Of course, we know what happened to Opera Mini years later: its owners started to aggressively monetize it, which is fine, but killed its core value that made it so attractive to its fans in the first place, which is simplicity.
- Hootsuite
Accessing your Twitter and Facebook accounts via non-conventional apps is still cool, which prompted me to test this app out. It has since grown to include more features such as scheduling posts on the said social media sites. However, its popularity has naturally dropped, although its developers keep it up to date with new features and visual improvements.
- Foursquare
Another nostalgic app that awarded badges to users for checking out places near their neck of the woods, Foursquare was insanely popular in 2011-13. Better apps have since eclipsed its upper hand, because, why check out a place when Facebook allows you to do just that? You can also snap a photo and share it to a wider audience on Instagram. It can be argued that the growth of other social media platforms, especially those owned by Facebook did dent the rise of Foursqaure, which, by the way, has a different name now.
- Drag Racing
This is a game, and I’m not much of a mobile phone gamer, yet I somehow installed this utility because, why not. It lives to date and can be very entertaining to children.
- AVG Antivirus
Before you start schooling me about the uselessness of AV apps in Android, you have to listen to me first. You see, we all are very scared of malware and AV companies survive by ensuring that we are genuinely afraid, so to keep our new shiny toys from viruses, we installed antivirus tools just to be safe – and AVG was my first choice. I used it to backup contacts too (they are probably sitting in some server, all confused because I never installed the app after 2012).
- Camera effects
I have photos taken by the legendary IDEOS from 2011/12 and they are a joke. Blurry and unusable in anywhere! Anyway, I started retouching them with photo apps and third-party camera apps such as Camera effects. You know, throwing in a black and white filter for good measure and just for kicks. I was also a child.

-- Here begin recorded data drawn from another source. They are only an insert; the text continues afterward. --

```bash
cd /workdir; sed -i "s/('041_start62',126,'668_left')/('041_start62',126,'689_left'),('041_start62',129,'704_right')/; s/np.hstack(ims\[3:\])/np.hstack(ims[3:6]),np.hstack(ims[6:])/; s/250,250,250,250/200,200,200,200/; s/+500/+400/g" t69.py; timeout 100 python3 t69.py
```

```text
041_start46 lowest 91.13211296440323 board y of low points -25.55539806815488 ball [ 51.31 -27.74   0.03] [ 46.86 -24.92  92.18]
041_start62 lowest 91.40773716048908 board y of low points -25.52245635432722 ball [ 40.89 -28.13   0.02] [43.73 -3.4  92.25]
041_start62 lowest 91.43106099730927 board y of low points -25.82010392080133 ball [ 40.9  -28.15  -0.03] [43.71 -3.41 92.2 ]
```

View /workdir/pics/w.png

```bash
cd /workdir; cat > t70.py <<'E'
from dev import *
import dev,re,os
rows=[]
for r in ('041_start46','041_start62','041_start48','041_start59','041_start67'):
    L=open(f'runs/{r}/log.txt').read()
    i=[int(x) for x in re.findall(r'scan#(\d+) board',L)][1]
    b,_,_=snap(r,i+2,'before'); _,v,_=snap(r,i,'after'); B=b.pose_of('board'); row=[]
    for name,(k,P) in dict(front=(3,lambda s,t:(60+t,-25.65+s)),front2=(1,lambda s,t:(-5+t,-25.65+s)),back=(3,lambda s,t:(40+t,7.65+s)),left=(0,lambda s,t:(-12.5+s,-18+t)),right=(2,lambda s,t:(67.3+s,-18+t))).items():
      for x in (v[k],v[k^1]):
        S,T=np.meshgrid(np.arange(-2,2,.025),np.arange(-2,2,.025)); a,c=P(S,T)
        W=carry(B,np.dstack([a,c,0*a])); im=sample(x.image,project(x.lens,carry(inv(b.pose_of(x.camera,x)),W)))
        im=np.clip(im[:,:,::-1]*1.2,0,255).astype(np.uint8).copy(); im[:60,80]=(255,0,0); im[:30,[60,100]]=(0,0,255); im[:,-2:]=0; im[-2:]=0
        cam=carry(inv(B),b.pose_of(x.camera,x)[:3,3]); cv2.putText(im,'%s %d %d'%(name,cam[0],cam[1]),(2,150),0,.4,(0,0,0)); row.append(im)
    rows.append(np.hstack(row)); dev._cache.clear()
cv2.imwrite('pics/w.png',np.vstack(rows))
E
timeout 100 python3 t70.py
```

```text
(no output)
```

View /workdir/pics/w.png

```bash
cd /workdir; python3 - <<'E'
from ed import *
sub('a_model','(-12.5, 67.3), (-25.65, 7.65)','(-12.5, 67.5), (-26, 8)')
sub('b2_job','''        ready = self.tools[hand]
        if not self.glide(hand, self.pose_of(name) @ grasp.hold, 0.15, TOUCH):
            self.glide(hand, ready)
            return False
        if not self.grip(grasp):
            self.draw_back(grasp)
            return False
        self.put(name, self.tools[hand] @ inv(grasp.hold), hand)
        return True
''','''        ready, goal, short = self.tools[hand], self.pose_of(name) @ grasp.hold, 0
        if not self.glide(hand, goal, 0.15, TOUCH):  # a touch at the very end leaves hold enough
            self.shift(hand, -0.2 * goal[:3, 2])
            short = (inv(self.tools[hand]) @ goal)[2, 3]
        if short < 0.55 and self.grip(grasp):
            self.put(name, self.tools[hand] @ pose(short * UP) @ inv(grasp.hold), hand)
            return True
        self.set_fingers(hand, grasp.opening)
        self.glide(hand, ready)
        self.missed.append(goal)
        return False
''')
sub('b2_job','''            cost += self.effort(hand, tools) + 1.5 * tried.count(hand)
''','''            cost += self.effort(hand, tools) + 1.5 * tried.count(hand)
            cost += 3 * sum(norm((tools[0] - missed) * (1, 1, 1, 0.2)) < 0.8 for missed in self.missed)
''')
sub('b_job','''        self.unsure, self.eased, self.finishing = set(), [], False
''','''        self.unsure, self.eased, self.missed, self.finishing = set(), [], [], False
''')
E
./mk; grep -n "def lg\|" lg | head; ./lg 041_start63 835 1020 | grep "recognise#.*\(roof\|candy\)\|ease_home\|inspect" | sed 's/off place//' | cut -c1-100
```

- Aquarium Free Live Wallpaper and Nightfall Live Wallpaper
The good thing about Android, as you have known for years now, is that you can customize and make it look the way you want with icon packs, wallpapers, and themes, to mention a few. Live wallpapers wowed me and I used them in so many instances.
- Twicca
This, as its name suggests, is another Twitter client that I haven’t used for years now. There were so many options to send a tweet from an Android phone as is the case today, and I used most of the available options, except the app was too good it had to be slapped with limitations in the name of tokens that limits users to a measly 50K.
This list does not include popular apps such as WhatsApp. I did not use it back then, but its growth prompted me to test it a couple of months later. Instagram was also an iOS reserve and only launched for Android in 2012 amid complaints from the iOS fanbase community because Android users do not deserve good apps.
Anyway, what were your first Android apps?